Doing business in Egypt and Turkey is not for the fainthearted. Bank Audi’s vice chairman and group strategy director says success in these markets is about being able to absorb short-term shocks.

Author: Chloe Domat
Freddie Baz, Bank Audi

Global Finance: Is the return to domestic political stability having a positive impact on the Lebanese economy?

Freddie Baz: Political changes have started to sink into the collective subconscious. Consumption and investment decisions are picking up. Since the beginning of 2017, we have witnessed increases in the number of daily transactions over our counters, which is highly correlated with GDP growth.

GF: What types of products or services have strong prospects for growth in Lebanese banking?

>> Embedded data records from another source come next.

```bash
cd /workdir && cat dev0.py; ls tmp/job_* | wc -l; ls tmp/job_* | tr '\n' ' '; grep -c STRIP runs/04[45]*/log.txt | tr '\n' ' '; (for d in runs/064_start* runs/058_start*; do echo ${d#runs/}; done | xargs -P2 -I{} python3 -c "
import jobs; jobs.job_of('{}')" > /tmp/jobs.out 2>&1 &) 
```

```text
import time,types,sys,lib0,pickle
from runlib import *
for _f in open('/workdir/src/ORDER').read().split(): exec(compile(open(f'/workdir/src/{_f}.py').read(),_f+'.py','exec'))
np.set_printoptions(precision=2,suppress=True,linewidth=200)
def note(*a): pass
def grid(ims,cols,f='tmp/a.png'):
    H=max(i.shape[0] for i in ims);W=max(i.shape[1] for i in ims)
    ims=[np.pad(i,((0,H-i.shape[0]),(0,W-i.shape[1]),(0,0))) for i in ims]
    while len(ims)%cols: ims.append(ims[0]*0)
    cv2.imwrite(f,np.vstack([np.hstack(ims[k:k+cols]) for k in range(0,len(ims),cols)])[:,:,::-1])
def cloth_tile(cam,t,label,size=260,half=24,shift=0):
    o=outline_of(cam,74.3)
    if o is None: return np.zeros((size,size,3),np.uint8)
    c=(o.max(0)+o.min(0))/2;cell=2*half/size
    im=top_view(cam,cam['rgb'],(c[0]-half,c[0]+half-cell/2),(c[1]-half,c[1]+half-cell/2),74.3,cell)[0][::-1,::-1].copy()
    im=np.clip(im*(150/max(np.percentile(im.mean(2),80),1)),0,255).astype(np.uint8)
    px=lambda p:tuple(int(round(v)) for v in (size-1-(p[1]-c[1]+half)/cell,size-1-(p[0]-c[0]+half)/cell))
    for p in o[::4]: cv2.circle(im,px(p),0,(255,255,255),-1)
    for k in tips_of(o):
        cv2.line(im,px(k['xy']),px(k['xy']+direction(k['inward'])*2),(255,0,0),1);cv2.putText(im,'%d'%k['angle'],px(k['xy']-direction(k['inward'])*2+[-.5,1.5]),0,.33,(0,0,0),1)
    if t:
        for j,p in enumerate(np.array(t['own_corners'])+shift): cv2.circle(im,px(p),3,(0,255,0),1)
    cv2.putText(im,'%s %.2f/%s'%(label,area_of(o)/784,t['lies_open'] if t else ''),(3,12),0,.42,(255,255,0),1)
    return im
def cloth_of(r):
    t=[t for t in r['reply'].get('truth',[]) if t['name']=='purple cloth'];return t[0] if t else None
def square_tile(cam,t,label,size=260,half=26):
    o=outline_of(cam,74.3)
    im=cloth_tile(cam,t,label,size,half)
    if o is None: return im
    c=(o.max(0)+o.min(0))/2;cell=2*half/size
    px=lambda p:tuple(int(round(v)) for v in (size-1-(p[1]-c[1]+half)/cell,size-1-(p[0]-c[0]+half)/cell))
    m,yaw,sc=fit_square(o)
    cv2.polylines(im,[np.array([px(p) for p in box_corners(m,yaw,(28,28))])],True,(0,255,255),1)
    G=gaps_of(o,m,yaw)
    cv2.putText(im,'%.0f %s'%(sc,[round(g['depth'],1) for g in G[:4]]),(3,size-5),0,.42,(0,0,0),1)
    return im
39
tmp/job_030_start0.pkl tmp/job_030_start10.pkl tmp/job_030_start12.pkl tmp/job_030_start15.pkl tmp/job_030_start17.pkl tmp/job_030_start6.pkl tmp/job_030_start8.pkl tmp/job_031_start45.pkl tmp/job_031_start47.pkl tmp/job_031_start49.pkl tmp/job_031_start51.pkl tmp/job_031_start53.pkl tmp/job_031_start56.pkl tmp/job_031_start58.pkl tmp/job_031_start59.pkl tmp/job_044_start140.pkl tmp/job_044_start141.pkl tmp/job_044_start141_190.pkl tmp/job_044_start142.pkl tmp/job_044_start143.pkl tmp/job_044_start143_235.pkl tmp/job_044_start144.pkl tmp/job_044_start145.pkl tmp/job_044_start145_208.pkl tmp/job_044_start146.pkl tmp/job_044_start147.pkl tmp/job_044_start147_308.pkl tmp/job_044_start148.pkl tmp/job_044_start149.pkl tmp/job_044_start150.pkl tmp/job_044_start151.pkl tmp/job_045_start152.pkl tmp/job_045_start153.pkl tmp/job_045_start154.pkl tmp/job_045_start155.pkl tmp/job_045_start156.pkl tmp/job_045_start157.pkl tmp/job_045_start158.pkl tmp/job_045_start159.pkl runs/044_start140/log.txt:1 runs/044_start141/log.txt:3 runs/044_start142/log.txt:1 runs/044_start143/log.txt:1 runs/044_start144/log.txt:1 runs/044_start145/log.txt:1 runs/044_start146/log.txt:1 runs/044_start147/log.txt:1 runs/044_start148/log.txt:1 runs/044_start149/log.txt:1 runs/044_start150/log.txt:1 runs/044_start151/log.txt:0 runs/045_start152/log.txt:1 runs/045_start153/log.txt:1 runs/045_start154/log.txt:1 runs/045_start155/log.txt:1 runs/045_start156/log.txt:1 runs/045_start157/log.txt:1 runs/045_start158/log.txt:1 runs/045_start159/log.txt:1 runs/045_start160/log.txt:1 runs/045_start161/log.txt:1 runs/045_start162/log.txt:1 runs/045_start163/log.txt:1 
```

Baz: Nothing will change in terms of our universal banking offering. We will probably have a more focused approach on retail and on small and midsize companies—with higher amounts of capital allocated—because this is where organic asset growth will be in the coming years. That said, we will also maintain and reinforce our existing relationships with the corporate and commercial sector. We are preparing ourselves to grab primarily whatever opportunities arise there.

At the same time, we are heavily investing in information and communication technologies. We are engaged at a group level in a $200 million IT restructuring plan. It is essential to support growth and to abide by the market’s new requirements—not only to provide the customer with greater flexibility for additional acquisitions, but also for better compliance, risk governance and financial reporting.

GF: Where are the best prospects for regional growth and expansion?

Baz: Today we are in “wait-and-see” mode, but we want to become one of the leading regional players. To do that, we must ensure, at a certain point in time, a footprint in at least three markets: Egypt, Saudi Arabia and Algeria. Those three countries represent 50% of the Arab population and almost 50% of Arab GDP.

As of today, we have a very important presence in Egypt. Despite the instability of the past five years, Bank Audi Egypt maintained double-digit growth at constant exchange rates. Our cost-to-income ratio averaged 35%–40%, which translated into a return on assets and a return on equity close to 2% and 20%, respectively.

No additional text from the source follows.